Trump Taps Kevin Warsh for Fed Chair, Signaling Aggressive Push for Bank Deregulation

By Michael Turner | Senior Markets Correspondent

By Pete Schroeder

WASHINGTON, Jan 30 (Reuters) – President Donald Trump’s nomination of Kevin Warsh to chair the Federal Reserve sets the stage for a significant acceleration in the deregulation of Wall Street, granting the administration greater influence over the nation’s financial rulebook, regulatory experts told Reuters.

The decision, announced Friday, concludes months of speculation over who would succeed current Chair Jerome Powell when his term expires in May. Warsh, a Republican who served as a Fed governor from 2006 to 2011, is expected to champion a sweeping review of capital and supervision rules for large banks, an agenda already being advanced by Vice Chair for Supervision Michelle Bowman.

"The Powell Fed was cautiously permissive on deregulation. Warsh represents a philosophical shift," said Jeremy Kress, a University of Michigan professor and former Fed attorney. "His stated view that bank regulation shouldn't be insulated from political oversight means he'll be a powerful ally for Treasury Secretary Bessent and Vice Chair Bowman's ambitious rollback plans."

Warsh, a lawyer and distinguished visiting fellow at Stanford University's Hoover Institution, helped steer the Fed's crisis response in 2008 but later voiced criticism of the regulatory framework that emerged. In a 2010 speech, he argued that "regulation is too important to be left to regulators alone," advocating for a larger role for the private sector.

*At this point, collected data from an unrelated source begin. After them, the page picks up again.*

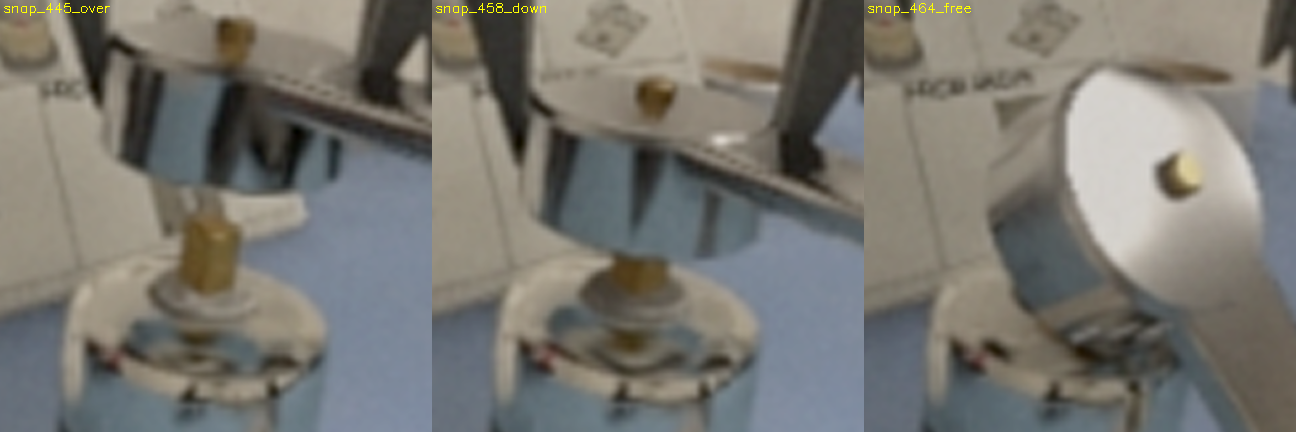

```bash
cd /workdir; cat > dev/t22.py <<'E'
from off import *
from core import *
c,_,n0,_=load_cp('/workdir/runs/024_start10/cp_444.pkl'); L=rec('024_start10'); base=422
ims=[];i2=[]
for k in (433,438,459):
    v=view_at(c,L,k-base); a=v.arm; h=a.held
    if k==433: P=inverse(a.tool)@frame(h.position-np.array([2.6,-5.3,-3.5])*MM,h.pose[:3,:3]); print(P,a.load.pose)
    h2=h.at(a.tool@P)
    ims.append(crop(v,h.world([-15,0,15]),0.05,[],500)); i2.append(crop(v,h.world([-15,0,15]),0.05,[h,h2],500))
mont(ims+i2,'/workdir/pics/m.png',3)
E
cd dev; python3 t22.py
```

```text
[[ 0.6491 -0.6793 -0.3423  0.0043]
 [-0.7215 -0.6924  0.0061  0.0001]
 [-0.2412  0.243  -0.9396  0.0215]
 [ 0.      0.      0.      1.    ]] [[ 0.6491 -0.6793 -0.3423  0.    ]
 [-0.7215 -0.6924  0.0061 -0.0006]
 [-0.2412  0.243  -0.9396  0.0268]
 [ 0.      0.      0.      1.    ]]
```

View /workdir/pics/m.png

More recently, in a Wall Street Journal op-ed last year, he blamed the Fed for "regulatory failures" that contributed to the 2023 regional banking turmoil and called for strong support for Bowman's efforts to ease capital rules—the most significant such push since the financial crisis.

Wall Street banks welcomed the nomination, citing Warsh's crisis-era experience and his private-sector background as a former investment banker as positive signals for the industry.

Some analysts also note Warsh's past advocacy for a smaller Fed balance sheet, which would reduce the central bank's market footprint and increase the role of private banks. "The flip side is his expected focus on banks as the primary lever for injecting liquidity into the system," said Gary Paulin, Chief Investment Strategist at Northern Trust Asset Management. "Banking reforms will undoubtedly be front and center."

While Warsh has defended the Fed's independence on monetary policy, he argued at a Group of 30 event last April that its regulatory and supervisory functions should not be independent from political oversight—a stance that aligns with the Trump administration's hands-on approach to financial regulation.

"We can expect a Fed under Warsh to take direction from the administration on a wide range of regulatory issues, from international coordination to day-to-day bank supervision," said Columbia University law professor Todd Baker.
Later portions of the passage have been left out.